Dopo che i fratelli rientrarono in casa, Gladuela rimase lì ferma con lo sguardo assorto nella direzione in cui andò via la macchina con bordo il futuro sposo.
Poco dopo rientrò in casa e prese a sistemare il disordine creato dalla festa.
Alle prime luci del giorno, Marco fu svegliato dal rumore di una finestra che sbatacchiava al piano di sotto. Refoli di vento agitavano la chioma degli alberi, mentre il trombettiere dell’alba era impegnato ad annunciare il sorgere del sole.

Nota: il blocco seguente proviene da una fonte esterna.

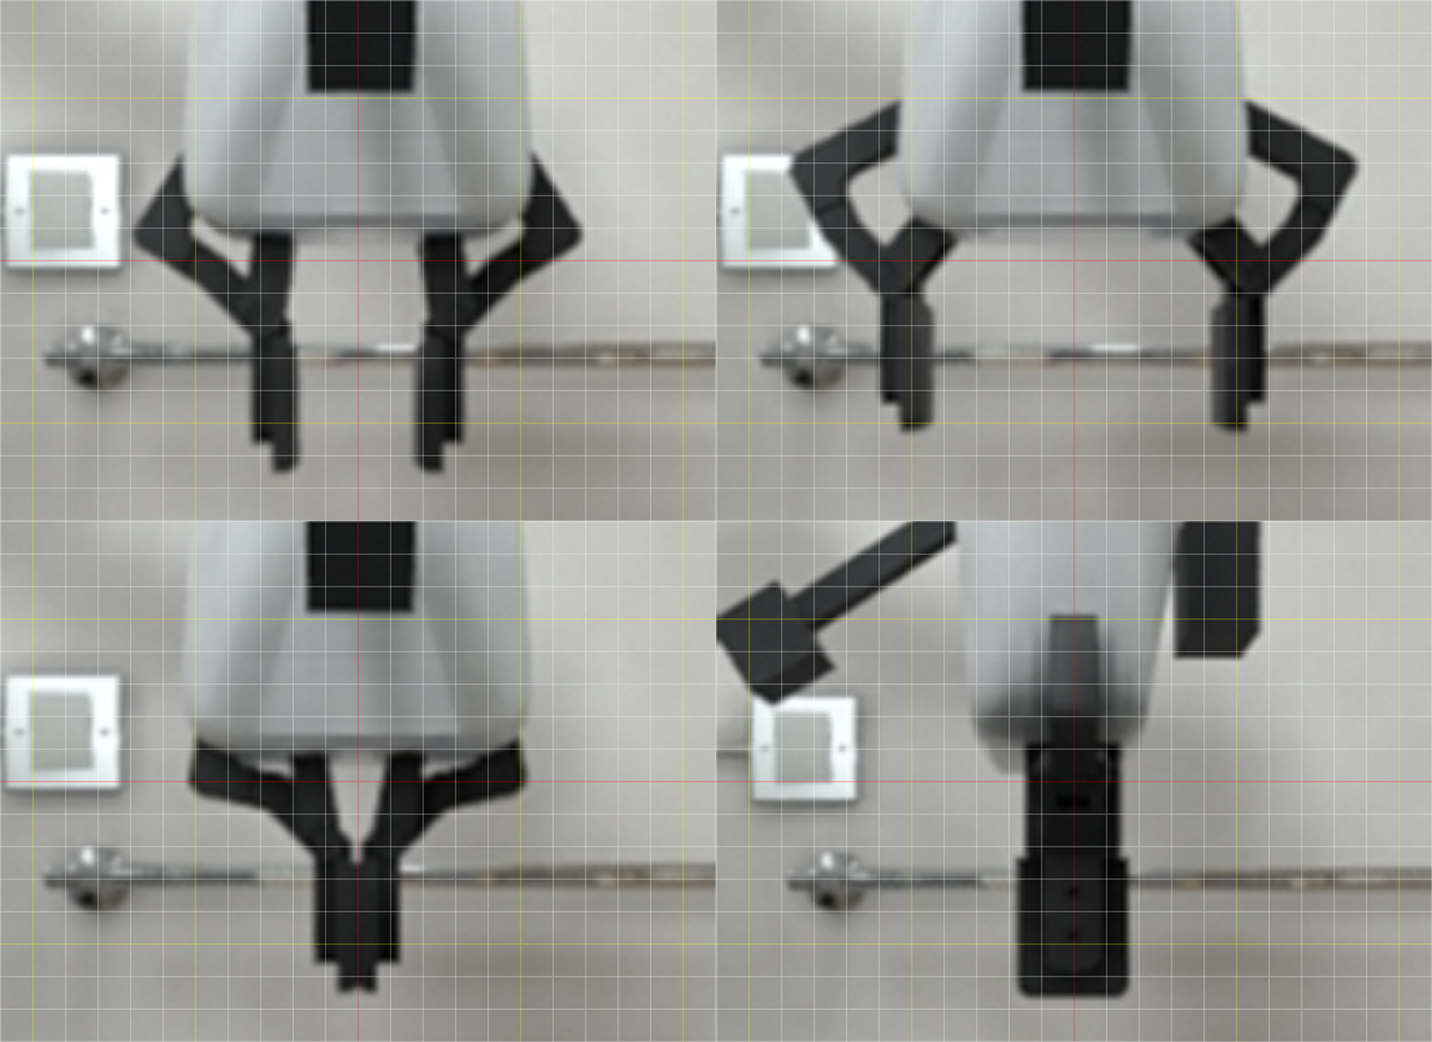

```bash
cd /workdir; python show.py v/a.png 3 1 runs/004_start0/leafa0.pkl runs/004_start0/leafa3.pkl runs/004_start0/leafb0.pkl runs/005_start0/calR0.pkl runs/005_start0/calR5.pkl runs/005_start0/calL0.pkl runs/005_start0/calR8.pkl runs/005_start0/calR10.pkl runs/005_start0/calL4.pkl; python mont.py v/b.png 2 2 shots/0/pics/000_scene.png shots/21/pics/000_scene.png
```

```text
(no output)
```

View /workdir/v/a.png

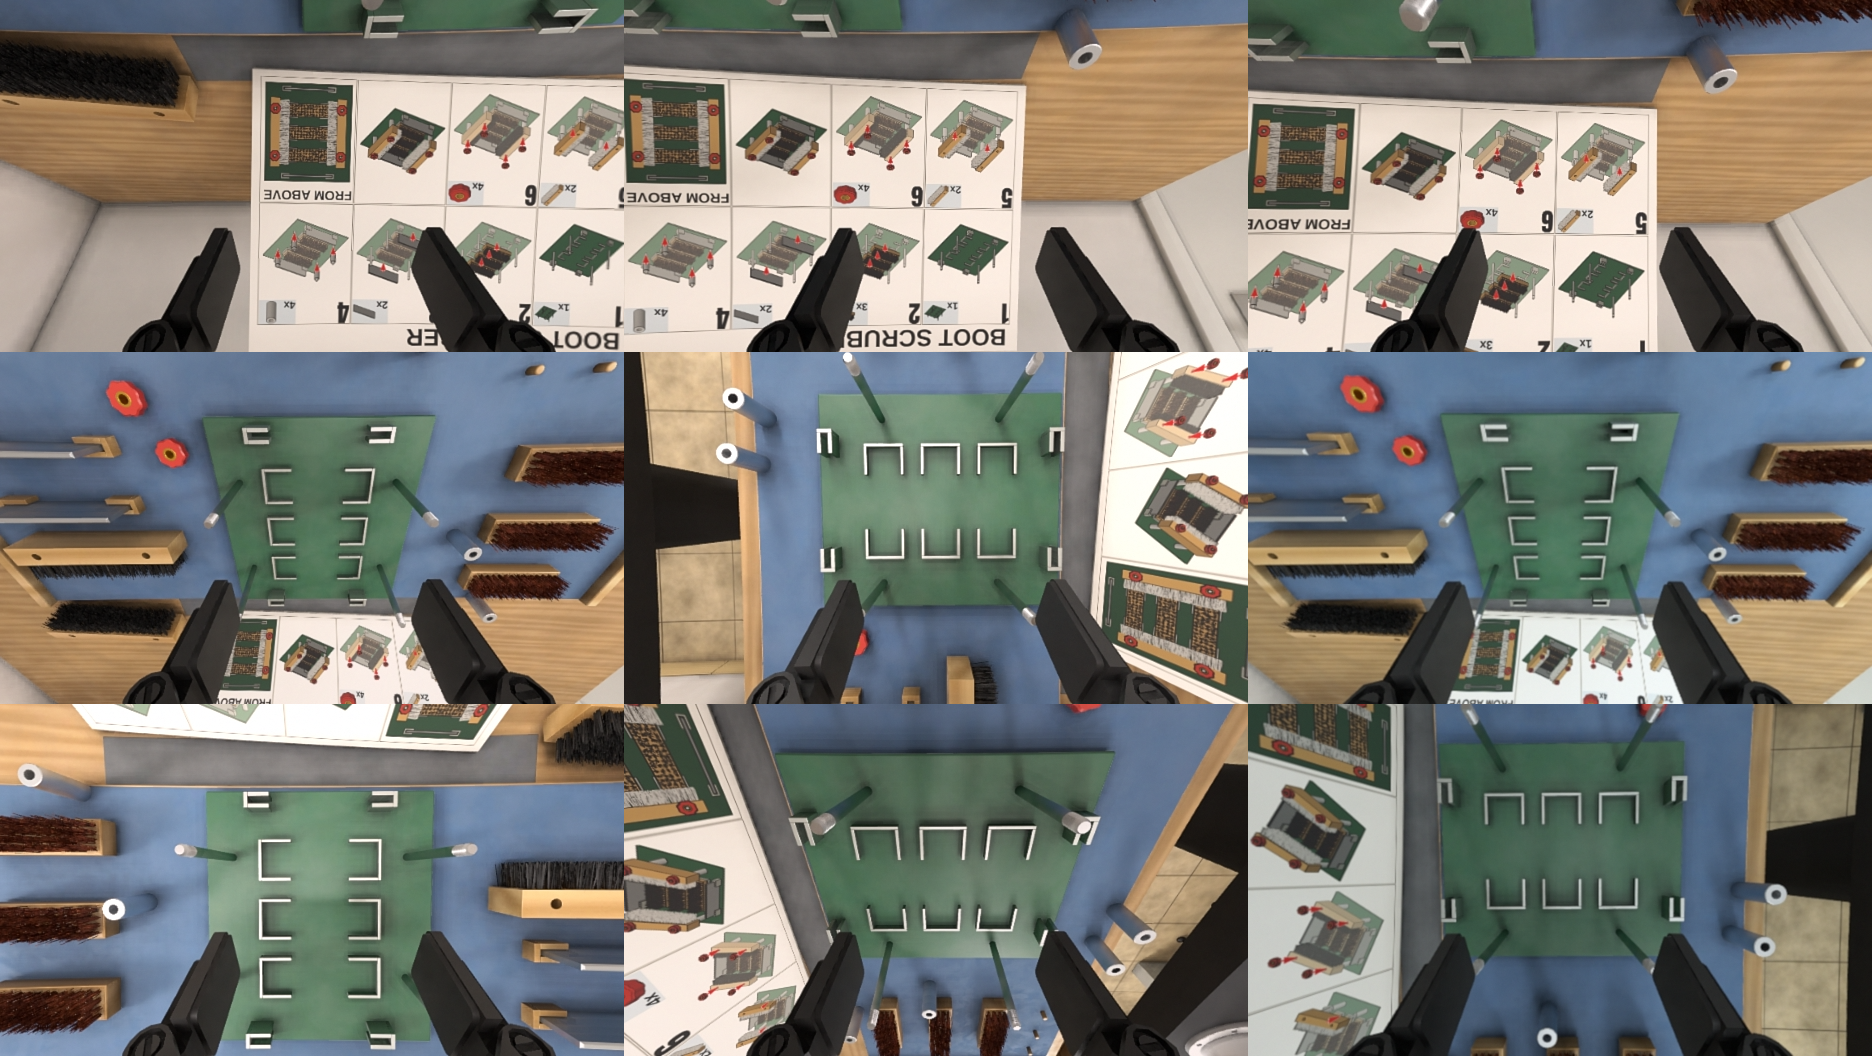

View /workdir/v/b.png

Marco scrutò il cielo in cerca di segni premonitori: niente, il cielo era perfettamente terso come non lo vedeva da qualche tempo. Alla vista il suo animo si rasserenò, il creato diede ai suoi occhi il meglio di sé, anche se non si giustificavano quei refoli di vento.
Marco riguardò il cielo per sincerarsene, ancora una volta, che non ci fosse uno stormo di corvi che roteasse sopra la sua casa. Un tal evento, per una questione di retaggio culturale, lo avrebbe interpretato come un cattivo presagio per il suo matrimonio.
Un’ora dopo, quando il disco del sole aveva superato di molto la linea dell’orizzonte, vide arrivare la macchina di donna Angelina alla cui guida c’era Cosimo; era arrivata l’ora di presentarsi alla casa Comunale per adempiere la burocrazia della prima promessa.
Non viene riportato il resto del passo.